Waters died in Denver, Colarado on 5 February 1898 at the age of 55.

== Career ==
In 1864, while in his early 20s, he appears to have become involved in the building of the Royal Mint in Hong Kong. Through his uncle, Albert Robinson, he came into contact with representatives of Thomas Blake Glover, a noted British merchant resident in Nagasaki. Glover arranged for Waters to be employed by Satsuma Domain to construct steam-powered sugar mills on the island of Amami-Oshima, and he then moved to Kagoshima to design western-style buildings in 1867. After the Meiji Restoration of 1868, Waters was hired by the new Meiji government and commissioned to build the new Imperial Japanese Mint in Osaka, which was commenced in 1868 and completed in 1870.

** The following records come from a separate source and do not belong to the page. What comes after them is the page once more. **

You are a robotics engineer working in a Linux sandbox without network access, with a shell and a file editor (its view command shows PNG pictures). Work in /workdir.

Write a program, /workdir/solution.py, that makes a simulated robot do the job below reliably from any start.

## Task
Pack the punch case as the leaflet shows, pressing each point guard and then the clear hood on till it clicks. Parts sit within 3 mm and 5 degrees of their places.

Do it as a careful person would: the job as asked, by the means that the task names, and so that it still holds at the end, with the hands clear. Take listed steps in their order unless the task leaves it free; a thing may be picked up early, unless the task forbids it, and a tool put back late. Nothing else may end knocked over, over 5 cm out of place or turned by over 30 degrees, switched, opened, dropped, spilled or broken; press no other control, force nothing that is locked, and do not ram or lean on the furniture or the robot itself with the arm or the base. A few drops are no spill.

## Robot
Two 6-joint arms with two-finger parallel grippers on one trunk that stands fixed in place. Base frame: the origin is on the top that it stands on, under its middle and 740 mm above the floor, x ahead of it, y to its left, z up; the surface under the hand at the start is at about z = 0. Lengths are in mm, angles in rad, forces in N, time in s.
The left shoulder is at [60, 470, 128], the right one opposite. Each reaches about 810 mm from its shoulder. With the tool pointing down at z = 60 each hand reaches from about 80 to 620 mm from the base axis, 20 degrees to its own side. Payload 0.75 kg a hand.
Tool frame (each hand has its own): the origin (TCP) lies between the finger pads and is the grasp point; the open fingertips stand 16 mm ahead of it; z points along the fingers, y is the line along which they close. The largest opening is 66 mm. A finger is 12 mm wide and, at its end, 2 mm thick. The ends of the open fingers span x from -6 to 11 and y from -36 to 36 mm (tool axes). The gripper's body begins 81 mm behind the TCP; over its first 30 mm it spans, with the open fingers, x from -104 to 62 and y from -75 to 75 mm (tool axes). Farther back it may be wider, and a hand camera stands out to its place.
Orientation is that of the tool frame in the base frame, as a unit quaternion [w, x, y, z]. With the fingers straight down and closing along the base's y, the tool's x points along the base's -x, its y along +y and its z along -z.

After successfully completing this commission, he was invited to Tokyo and officially accepted as foreign advisor by the government, where his title was "Surveyor-General". He helped design a branch of the Japanese Mint in the Ginza area of Tokyo, designed and built the headquarters building for the Imperial Japanese Army and a bridge in the Tokyo Imperial Palace grounds, Tokyo. However, his largest commission came after a devastating by fire in 1872 destroyed the Ginza district. Tom Waters, his brother Albert Waters, and English colleague A N Shillingford, supervised the rebuilding of the Ginza area with a broad central thoroughfare, lined with a series of one- and two-story Georgian brick buildings there. The district was henceforth known as Bricktown (Rengagai), and came to be regarded as a symbol of modernity and westernisation in Japan.

He worked briefly in Shanghai, China before working as a mining engineer in the South Island of New Zealand. He then joined his brothers, Ernest and Albert in the United States where they became involved in silver and gold mining in Denver, Colorado.